Jeb Bush didn’t fix it. His attempted attacks on rivals have fallen flat. His $30 million in TV ads have failed to move his numbers. And now, with the Iowa caucuses less than two months away, he’s polling at a miserable 3 percent nationally.

But there’s one significant success that is keeping his campaign alive: Jeb Bush has convinced major GOP donors and supporters that the polls are wrong.

“I am like the Israelites following Moses, and I am not the only one,” said Mike Fernandez, the top donor to Bush’s super PAC, after a new CNN poll showed Bush an astounding 33 points behind the poll leader. “Unfortunately, it might not be that many of us.”

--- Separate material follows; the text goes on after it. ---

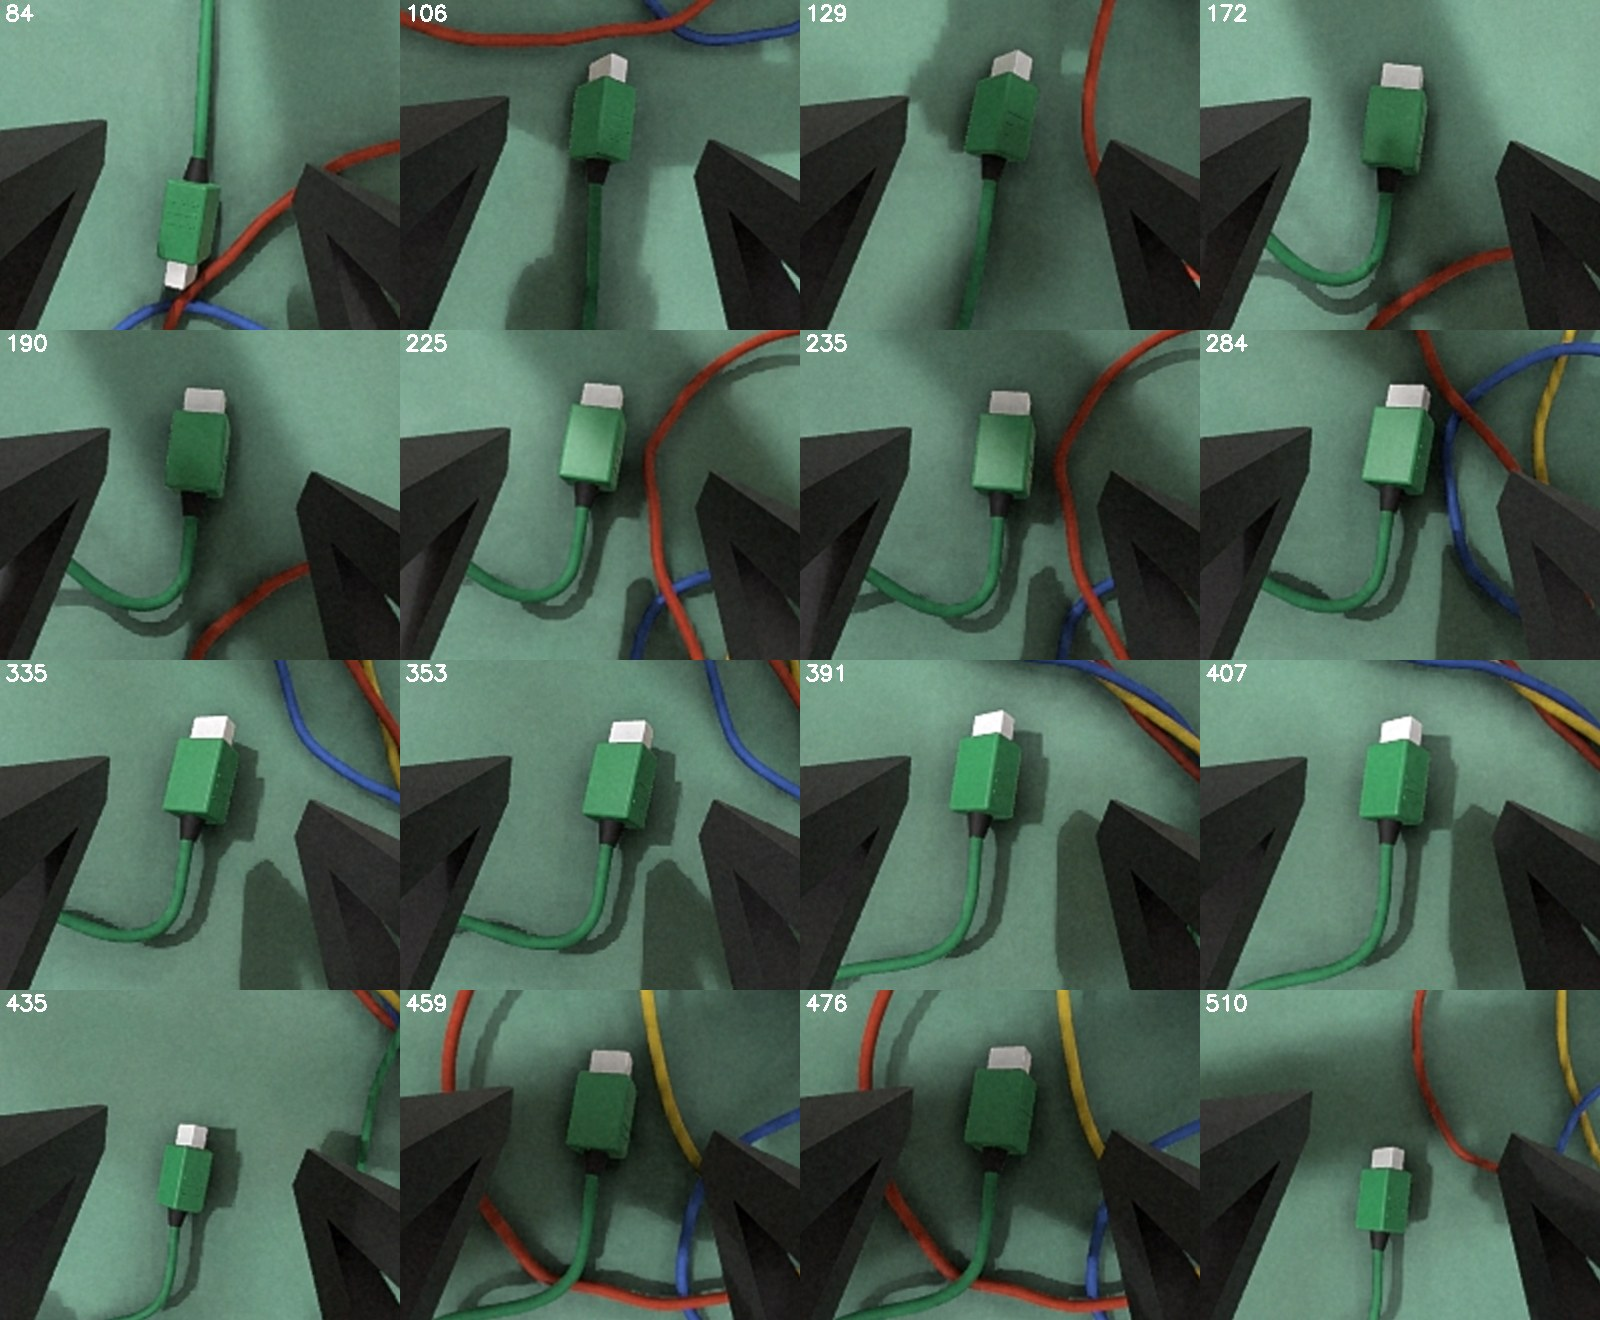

The previous two Republican cycles conformed roughly to a The Party Decides model. In 2008, there wasn’t a clear establishment frontrunner, but either McCain or Romney was acceptable to party elites, and the money men successfully spent the insurgentish Huckabee into oblivion after his win in Iowa. In 2012, following the early implosion of Pawlenty and Perry, there could. be. only. one, and the insurgentish alternatives were notably terrible candidates (I mean, the runner-up is currently statistically tied with George Pataki in a field not exactly crawling with political giants.) So an even clearer TPD scenario in a way, although the extent to which Romney struggled to win the nomination while running essentially unopposed should have been a sign of some vulnerability for the thesis. What we’re seeing this year is what happens when (as in 2008) there’s no clear establishment choice and the insurgent candidates have qualities the establishment ones lack. The TPD thesis could still hold — but it very well might not. It’s certainly not an iron law.

The almost touching faith of Jeb!’s backers also reminds me that the Romney campiagn didn’t cynically exploit the UNSKEW THE POLLS! crowd to try to create enthusiasm among supporters; it genuinely believed that the polls were SKEWED and were shocked when Romney got soundly defeated. Getting high on your own supply is central to what it means to be a Republican these days, and in this context it’s harder to see sensible elites guiding the party to its senses in the primary.